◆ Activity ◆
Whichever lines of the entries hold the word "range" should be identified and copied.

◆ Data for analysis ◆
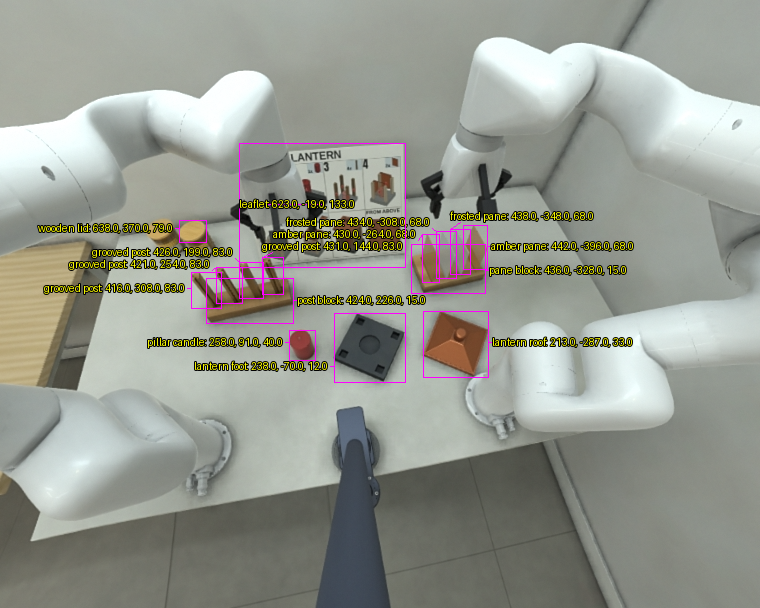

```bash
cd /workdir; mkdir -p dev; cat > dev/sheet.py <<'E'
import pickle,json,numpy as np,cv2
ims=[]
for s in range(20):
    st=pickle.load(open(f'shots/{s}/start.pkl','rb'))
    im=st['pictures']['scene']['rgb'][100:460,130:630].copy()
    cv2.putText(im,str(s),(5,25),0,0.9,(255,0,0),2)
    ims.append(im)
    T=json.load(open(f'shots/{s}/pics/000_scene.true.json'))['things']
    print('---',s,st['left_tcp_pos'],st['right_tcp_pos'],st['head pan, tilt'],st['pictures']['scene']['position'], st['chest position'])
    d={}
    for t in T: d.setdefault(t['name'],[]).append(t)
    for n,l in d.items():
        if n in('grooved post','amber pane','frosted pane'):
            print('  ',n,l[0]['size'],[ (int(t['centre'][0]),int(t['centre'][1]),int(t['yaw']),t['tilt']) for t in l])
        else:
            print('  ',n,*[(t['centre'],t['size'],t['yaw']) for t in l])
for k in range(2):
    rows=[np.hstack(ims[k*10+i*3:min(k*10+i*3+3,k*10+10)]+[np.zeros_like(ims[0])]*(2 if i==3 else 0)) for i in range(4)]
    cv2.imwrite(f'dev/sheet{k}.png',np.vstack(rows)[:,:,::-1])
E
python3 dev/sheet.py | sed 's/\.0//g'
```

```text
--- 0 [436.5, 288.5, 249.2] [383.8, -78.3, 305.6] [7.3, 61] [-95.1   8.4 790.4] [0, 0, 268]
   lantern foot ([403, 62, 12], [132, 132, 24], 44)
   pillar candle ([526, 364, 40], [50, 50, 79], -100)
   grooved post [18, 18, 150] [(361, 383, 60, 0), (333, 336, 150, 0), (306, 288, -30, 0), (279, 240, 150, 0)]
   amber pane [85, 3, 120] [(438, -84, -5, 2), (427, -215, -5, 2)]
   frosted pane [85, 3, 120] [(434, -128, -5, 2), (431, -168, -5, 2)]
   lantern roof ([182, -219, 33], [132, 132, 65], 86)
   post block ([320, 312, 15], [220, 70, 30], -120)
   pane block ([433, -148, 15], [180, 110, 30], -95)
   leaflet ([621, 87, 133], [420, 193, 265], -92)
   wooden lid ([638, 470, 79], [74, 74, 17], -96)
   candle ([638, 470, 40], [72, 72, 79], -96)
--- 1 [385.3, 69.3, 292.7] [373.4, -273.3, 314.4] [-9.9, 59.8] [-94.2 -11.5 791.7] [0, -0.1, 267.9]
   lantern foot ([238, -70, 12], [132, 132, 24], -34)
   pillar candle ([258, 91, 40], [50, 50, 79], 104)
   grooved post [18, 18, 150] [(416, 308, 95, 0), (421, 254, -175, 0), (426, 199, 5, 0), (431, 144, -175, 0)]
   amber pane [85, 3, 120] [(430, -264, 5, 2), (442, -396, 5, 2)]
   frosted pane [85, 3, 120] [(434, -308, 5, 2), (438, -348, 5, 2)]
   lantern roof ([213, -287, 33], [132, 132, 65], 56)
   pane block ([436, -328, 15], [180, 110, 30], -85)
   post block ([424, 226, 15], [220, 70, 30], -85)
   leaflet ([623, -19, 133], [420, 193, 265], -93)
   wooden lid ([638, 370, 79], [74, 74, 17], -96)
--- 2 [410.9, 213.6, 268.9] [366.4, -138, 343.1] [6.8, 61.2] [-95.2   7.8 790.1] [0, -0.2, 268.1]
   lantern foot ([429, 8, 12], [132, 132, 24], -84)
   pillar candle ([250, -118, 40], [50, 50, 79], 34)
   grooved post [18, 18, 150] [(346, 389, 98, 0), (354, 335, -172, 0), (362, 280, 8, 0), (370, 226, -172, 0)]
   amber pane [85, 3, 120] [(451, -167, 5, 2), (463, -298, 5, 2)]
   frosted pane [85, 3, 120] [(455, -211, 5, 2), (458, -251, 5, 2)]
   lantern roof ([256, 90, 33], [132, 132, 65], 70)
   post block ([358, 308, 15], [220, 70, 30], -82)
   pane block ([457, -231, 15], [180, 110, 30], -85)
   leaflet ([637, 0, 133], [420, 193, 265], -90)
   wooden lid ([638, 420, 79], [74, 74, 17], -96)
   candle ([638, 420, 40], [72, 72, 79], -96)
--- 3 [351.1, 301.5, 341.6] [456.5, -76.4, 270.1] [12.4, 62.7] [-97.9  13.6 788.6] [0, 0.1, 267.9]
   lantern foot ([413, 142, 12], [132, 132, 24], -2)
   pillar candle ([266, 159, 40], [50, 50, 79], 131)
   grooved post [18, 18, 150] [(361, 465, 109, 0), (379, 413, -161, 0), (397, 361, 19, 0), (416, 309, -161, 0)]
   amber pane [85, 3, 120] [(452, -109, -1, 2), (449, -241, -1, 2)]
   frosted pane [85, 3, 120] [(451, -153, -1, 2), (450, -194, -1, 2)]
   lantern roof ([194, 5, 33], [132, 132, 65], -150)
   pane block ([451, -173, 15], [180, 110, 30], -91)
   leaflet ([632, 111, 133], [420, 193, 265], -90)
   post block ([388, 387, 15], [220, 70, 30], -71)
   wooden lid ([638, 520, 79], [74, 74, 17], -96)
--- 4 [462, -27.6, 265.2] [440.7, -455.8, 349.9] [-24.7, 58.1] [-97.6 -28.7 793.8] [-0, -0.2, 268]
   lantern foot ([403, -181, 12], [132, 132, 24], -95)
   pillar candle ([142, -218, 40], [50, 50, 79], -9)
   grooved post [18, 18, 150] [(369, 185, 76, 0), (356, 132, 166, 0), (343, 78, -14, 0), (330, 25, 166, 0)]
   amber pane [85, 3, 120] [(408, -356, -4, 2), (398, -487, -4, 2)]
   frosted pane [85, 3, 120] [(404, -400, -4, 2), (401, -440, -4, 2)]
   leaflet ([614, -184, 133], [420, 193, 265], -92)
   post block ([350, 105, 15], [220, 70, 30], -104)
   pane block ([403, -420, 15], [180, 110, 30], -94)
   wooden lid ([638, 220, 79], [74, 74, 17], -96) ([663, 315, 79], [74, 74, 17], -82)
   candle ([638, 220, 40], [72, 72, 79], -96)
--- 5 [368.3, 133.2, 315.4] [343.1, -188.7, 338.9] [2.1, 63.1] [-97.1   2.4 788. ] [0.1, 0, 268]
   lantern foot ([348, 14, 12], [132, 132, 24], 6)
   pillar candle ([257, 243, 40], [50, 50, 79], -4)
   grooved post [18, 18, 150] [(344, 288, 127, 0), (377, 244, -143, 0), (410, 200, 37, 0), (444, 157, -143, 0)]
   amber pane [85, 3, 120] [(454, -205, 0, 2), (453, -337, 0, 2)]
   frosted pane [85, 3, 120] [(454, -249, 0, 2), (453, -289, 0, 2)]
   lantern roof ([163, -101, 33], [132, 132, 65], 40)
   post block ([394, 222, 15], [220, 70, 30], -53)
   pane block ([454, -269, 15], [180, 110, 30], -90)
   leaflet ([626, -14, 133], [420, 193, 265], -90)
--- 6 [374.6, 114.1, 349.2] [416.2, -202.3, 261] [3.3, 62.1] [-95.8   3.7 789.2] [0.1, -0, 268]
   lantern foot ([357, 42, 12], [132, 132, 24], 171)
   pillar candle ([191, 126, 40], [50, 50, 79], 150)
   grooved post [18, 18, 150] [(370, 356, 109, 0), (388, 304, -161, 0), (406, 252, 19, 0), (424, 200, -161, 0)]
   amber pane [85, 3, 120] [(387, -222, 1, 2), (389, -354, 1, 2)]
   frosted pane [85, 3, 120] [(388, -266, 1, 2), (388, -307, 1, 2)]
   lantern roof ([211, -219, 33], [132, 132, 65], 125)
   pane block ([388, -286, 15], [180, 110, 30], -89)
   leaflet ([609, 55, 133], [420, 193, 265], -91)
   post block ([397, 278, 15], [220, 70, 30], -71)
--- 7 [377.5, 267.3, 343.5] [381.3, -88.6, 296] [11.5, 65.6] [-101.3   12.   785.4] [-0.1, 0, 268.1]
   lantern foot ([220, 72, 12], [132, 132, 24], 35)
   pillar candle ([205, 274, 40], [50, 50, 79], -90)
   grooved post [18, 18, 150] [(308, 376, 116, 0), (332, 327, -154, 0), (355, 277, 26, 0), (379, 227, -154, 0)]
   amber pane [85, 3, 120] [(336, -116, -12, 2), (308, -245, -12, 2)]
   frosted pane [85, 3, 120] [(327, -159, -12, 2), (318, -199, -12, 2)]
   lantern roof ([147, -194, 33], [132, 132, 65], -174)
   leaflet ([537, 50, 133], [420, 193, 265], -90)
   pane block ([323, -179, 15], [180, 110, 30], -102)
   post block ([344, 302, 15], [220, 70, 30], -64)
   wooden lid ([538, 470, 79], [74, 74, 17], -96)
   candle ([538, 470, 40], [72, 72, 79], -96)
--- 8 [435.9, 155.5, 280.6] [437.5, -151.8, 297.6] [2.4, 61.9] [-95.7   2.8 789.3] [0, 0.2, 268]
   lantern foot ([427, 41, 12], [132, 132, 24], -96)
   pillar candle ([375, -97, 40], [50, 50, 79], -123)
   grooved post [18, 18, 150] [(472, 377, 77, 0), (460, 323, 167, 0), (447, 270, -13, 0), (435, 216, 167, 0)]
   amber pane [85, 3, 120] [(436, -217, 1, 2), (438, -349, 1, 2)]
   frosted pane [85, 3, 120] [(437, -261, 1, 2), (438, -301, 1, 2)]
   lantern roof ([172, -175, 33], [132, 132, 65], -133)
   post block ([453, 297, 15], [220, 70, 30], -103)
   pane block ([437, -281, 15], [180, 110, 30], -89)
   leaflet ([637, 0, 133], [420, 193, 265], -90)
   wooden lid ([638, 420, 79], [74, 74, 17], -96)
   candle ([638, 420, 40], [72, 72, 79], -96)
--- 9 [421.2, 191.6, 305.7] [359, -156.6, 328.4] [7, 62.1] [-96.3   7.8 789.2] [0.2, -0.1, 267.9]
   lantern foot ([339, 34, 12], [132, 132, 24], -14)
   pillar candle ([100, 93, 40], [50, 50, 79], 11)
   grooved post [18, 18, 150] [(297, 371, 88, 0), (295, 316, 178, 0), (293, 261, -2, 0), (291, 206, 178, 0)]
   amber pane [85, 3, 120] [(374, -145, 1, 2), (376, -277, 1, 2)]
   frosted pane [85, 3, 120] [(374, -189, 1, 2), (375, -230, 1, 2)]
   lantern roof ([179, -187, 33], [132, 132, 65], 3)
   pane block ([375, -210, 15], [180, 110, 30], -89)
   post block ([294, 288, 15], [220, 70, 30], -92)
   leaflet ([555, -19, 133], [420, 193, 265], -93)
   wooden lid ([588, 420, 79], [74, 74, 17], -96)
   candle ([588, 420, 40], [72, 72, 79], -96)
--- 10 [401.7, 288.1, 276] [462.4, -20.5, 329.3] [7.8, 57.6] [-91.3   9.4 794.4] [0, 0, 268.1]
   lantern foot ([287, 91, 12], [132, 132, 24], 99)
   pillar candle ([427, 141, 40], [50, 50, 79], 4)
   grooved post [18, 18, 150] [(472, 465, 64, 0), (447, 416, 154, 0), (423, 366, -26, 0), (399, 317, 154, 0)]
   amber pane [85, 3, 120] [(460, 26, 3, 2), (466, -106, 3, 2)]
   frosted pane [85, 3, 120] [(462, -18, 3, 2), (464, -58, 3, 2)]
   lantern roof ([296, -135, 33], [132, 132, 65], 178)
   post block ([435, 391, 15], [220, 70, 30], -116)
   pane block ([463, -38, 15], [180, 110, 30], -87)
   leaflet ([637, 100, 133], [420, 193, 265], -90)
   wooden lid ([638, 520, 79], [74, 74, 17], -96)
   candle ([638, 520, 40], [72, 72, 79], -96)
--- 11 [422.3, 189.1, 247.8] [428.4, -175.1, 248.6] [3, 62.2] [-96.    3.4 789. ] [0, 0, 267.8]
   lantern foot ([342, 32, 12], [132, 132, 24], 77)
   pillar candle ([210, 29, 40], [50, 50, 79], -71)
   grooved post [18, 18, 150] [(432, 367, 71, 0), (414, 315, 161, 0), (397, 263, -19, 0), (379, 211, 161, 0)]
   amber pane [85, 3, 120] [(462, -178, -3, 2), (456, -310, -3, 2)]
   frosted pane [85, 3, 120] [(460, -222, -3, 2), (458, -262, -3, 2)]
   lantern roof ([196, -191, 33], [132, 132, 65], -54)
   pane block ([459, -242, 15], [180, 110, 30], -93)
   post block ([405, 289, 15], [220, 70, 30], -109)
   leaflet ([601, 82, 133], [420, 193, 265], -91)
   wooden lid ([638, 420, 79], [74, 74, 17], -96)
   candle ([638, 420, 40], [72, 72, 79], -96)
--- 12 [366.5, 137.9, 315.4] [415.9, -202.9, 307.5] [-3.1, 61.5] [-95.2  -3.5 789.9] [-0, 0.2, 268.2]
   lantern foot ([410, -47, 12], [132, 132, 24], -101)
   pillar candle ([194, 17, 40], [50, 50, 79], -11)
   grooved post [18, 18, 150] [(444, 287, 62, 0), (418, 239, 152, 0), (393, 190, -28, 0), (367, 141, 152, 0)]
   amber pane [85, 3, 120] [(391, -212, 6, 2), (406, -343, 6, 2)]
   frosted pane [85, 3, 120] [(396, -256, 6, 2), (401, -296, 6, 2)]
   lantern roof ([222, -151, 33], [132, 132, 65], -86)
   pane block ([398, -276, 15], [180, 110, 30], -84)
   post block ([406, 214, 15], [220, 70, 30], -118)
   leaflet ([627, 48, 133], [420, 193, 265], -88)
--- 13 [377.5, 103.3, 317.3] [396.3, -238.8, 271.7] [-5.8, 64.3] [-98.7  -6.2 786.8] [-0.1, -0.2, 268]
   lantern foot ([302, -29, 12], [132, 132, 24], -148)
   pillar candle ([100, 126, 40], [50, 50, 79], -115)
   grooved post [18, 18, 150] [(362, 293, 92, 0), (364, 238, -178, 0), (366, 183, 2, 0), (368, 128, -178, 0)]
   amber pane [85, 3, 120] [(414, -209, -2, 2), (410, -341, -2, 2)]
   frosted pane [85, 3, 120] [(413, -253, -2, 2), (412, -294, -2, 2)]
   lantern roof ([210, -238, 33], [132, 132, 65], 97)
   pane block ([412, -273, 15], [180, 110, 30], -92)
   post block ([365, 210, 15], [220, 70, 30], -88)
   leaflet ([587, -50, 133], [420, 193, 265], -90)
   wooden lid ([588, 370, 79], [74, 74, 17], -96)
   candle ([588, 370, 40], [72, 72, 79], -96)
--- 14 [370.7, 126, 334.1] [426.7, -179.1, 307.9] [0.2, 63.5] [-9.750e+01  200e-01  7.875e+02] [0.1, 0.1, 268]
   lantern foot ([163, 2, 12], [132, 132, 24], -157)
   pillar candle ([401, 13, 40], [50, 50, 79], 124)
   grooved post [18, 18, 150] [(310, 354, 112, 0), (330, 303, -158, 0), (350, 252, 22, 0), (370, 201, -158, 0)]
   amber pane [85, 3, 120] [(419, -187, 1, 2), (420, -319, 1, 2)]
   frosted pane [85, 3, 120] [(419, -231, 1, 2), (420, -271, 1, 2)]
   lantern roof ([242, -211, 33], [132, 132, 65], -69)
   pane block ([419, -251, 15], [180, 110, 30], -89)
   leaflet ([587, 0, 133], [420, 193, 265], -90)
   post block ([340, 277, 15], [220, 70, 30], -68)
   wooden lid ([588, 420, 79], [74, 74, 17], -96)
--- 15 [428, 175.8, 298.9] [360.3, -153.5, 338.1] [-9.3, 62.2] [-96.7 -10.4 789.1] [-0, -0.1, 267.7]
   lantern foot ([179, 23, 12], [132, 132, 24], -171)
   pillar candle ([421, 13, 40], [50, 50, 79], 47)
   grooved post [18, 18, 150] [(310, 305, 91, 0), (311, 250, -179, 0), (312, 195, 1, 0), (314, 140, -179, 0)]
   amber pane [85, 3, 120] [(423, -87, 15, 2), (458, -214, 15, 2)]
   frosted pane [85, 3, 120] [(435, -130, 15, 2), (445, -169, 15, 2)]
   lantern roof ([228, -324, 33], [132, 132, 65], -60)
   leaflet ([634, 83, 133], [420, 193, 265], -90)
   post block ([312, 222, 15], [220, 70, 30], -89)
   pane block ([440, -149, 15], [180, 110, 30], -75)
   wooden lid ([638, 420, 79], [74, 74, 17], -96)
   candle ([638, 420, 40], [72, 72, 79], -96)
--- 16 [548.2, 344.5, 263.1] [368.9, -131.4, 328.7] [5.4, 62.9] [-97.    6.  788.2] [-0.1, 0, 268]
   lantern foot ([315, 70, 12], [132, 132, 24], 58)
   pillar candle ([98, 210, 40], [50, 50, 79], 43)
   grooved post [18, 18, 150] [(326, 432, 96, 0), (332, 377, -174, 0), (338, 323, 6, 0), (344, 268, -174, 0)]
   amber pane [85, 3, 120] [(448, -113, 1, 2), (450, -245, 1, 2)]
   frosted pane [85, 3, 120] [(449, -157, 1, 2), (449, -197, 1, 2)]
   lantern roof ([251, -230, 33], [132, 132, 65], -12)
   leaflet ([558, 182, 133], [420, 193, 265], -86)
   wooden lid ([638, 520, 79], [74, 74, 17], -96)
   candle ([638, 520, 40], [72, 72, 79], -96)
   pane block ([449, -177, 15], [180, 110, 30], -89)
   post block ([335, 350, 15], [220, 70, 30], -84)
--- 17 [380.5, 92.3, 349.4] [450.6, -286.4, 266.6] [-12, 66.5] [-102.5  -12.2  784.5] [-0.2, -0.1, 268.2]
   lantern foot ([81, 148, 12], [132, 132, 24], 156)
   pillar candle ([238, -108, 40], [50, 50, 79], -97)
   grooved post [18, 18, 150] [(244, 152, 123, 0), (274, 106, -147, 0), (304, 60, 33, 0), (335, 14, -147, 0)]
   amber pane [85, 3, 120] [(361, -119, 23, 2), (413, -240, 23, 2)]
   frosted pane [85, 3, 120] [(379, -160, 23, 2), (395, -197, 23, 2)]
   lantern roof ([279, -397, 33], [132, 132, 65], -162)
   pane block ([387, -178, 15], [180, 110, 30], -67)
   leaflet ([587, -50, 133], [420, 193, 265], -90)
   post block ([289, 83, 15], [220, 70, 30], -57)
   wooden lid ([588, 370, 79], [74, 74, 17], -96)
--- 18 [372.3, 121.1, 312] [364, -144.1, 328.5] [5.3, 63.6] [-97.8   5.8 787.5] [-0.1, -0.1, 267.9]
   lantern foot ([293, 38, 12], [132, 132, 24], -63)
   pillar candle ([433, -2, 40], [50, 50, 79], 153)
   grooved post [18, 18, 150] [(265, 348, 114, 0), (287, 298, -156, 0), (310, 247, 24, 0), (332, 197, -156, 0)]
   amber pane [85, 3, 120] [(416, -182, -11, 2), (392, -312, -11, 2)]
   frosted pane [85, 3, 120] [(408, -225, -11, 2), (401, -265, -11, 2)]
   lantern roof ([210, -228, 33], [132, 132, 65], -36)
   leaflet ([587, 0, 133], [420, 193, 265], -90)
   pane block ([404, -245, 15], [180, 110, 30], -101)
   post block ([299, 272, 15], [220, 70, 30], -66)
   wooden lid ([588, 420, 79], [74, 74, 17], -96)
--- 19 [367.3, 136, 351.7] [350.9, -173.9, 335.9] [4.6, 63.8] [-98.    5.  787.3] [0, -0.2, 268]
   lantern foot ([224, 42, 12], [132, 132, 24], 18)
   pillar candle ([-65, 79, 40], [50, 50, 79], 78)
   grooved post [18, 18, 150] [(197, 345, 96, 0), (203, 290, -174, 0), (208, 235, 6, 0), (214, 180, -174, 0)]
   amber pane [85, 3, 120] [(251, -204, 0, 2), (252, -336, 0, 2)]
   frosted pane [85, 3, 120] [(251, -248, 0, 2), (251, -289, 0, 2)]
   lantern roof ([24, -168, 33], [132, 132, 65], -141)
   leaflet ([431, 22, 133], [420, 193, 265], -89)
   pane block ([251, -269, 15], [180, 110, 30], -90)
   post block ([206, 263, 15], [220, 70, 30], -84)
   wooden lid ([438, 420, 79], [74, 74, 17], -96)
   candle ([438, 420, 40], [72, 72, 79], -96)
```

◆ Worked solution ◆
for s in range(20):
for k in range(2):
    rows=[np.hstack(ims[k*10+i*3:min(k*10+i*3+3,k*10+10)]+[np.zeros_like(ims[0])]*(2 if i==3 else 0)) for i in range(4)]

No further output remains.